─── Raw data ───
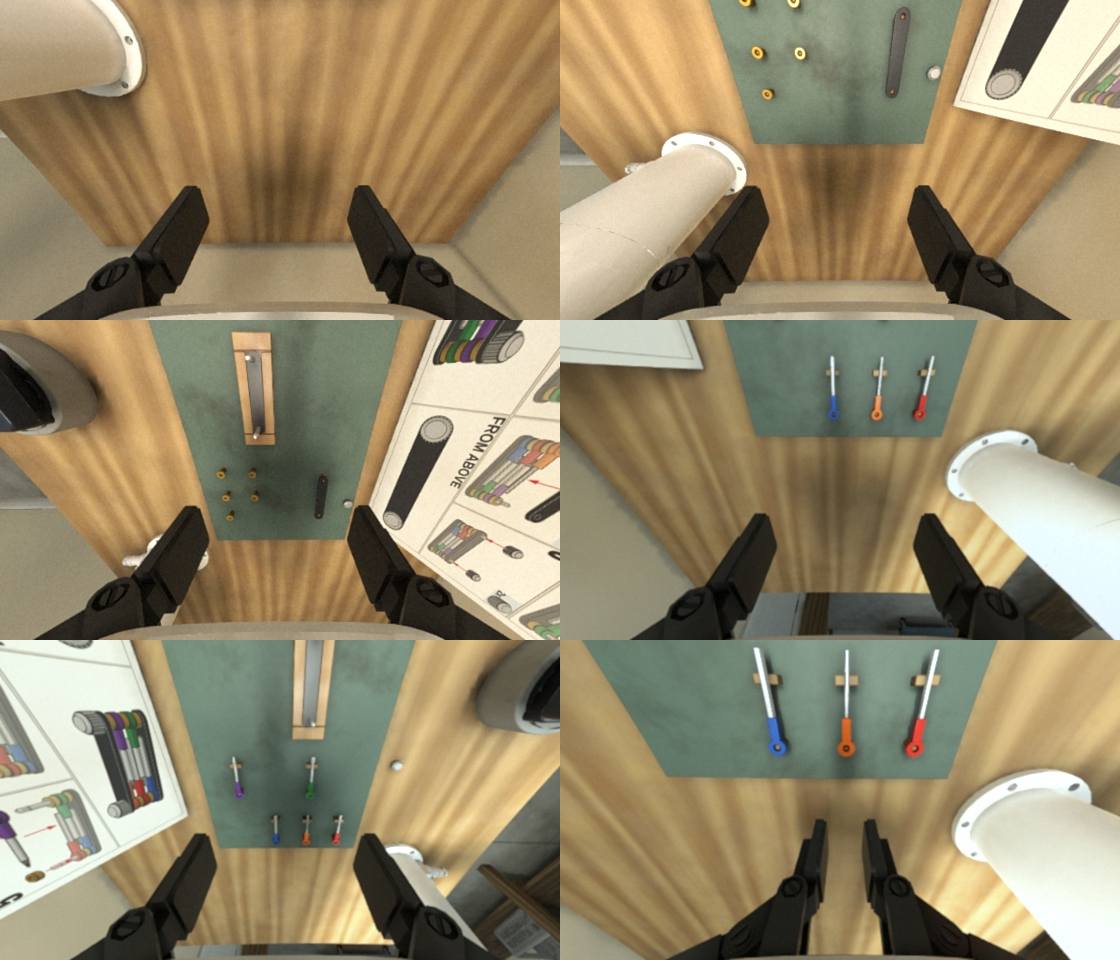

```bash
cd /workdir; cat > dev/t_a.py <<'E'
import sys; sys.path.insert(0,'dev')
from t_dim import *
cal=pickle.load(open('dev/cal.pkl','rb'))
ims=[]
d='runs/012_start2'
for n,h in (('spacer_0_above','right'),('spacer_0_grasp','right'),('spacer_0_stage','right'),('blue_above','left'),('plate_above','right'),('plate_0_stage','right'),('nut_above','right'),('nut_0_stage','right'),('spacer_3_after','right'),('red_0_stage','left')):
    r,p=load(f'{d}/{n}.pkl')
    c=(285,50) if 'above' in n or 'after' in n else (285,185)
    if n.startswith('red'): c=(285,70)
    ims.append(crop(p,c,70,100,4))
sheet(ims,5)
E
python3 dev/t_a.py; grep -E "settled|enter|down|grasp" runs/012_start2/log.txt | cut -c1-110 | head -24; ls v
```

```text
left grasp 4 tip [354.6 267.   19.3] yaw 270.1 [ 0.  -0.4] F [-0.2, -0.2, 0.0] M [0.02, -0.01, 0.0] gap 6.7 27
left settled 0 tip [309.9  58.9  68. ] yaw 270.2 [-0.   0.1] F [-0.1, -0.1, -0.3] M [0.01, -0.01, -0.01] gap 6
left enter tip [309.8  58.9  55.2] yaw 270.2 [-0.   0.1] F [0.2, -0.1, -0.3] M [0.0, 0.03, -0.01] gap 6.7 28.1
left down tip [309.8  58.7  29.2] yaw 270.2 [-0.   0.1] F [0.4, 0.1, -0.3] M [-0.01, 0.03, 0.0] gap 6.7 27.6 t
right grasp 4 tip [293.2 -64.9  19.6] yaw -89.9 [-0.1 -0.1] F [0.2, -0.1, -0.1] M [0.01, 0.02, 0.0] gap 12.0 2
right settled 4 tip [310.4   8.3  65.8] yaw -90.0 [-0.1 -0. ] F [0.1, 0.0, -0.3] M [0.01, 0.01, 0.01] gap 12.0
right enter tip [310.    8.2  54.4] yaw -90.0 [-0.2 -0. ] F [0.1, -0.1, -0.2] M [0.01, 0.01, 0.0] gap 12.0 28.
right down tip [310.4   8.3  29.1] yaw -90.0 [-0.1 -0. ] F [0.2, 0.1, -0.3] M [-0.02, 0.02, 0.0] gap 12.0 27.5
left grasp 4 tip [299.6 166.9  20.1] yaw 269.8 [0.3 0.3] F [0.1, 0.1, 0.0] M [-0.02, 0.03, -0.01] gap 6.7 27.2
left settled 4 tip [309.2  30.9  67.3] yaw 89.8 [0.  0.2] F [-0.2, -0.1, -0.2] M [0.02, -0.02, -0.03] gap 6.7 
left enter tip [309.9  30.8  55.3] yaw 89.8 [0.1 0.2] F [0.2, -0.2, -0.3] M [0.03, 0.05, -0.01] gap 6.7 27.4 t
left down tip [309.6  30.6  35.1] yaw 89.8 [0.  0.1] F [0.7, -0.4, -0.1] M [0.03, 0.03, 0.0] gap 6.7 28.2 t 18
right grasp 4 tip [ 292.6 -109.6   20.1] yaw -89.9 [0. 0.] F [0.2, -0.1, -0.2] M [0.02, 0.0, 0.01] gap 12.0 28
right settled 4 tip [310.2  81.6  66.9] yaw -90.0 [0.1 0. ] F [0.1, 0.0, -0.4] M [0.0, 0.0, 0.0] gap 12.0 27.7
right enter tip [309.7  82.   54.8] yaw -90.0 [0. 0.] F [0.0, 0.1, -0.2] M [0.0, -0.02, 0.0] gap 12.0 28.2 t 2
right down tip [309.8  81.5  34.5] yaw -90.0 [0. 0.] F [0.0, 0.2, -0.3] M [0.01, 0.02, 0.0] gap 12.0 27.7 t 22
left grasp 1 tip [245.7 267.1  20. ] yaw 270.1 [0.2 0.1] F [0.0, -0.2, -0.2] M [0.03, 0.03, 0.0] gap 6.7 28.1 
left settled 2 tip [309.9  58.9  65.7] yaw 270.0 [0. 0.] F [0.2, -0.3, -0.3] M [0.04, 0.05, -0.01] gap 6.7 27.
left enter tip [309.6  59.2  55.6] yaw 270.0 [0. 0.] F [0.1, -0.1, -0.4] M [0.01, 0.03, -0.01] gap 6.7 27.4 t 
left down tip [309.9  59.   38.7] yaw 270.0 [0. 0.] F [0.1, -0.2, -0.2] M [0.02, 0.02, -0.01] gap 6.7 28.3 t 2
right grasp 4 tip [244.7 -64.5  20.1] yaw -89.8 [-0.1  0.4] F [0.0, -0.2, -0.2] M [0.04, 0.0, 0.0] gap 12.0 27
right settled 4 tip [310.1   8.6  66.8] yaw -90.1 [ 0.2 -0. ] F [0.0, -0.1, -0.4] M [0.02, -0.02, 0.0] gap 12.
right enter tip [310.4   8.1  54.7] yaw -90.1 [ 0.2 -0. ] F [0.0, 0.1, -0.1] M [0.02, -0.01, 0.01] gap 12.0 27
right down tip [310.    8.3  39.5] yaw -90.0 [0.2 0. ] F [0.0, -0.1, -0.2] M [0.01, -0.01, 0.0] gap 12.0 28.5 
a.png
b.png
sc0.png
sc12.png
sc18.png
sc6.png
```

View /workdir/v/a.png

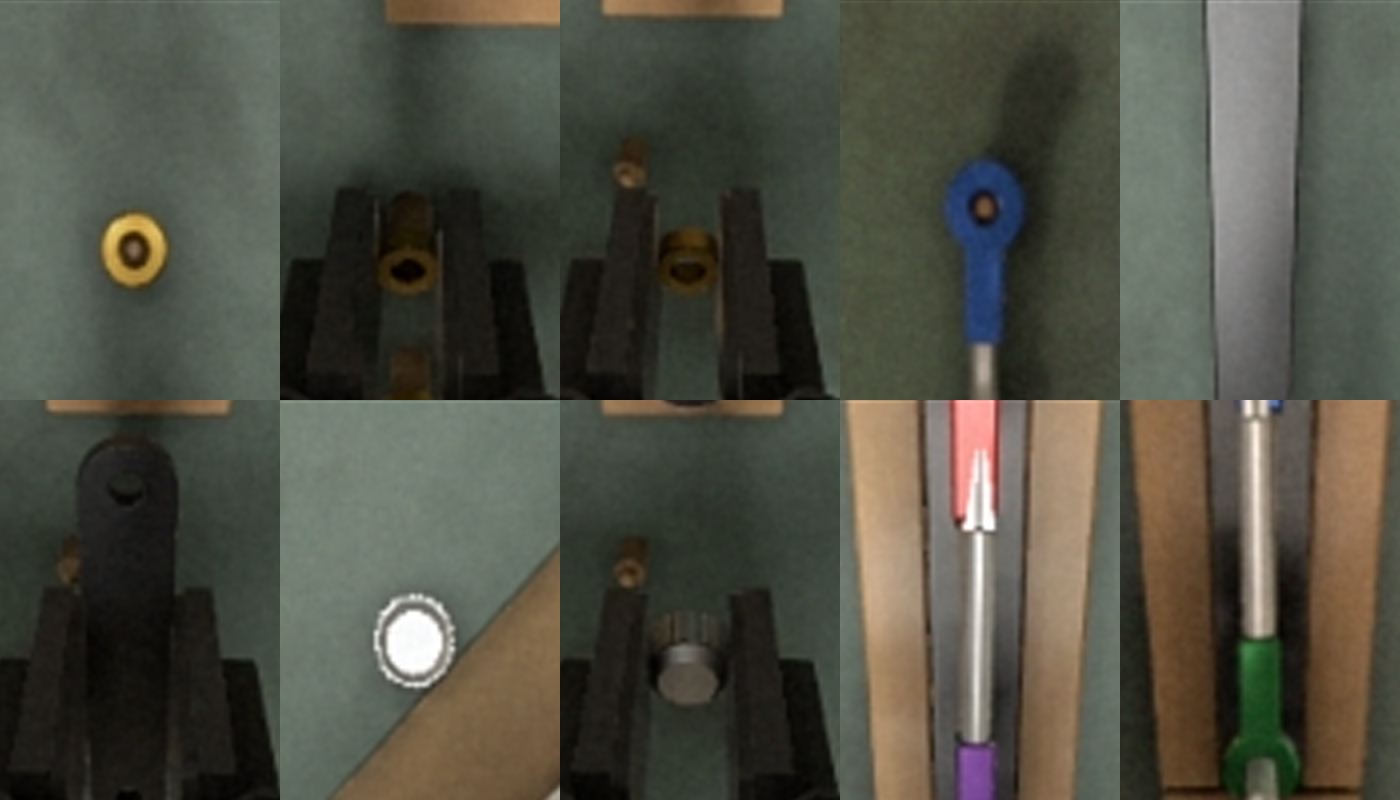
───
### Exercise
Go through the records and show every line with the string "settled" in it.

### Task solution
python3 dev/t_a.py; grep -E "settled|enter|down|grasp" runs/012_start2/log.txt | cut -c1-110 | head -24; ls v
left settled 0 tip [309.9  58.9  68. ] yaw 270.2 [-0.   0.1] F [-0.1, -0.1, -0.3] M [0.01, -0.01, -0.01] gap 6
right settled 4 tip [310.4   8.3  65.8] yaw -90.0 [-0.1 -0. ] F [0.1, 0.0, -0.3] M [0.01, 0.01, 0.01] gap 12.0
left settled 4 tip [309.2  30.9  67.3] yaw 89.8 [0.  0.2] F [-0.2, -0.1, -0.2] M [0.02, -0.02, -0.03] gap 6.7 
right settled 4 tip [310.2  81.6  66.9] yaw -90.0 [0.1 0. ] F [0.1, 0.0, -0.4] M [0.0, 0.0, 0.0] gap 12.0 27.7
left settled 2 tip [309.9  58.9  65.7] yaw 270.0 [0. 0.] F [0.2, -0.3, -0.3] M [0.04, 0.05, -0.01] gap 6.7 27.
right settled 4 tip [310.1   8.6  66.8] yaw -90.1 [ 0.2 -0. ] F [0.0, -0.1, -0.4] M [0.02, -0.02, 0.0] gap 12.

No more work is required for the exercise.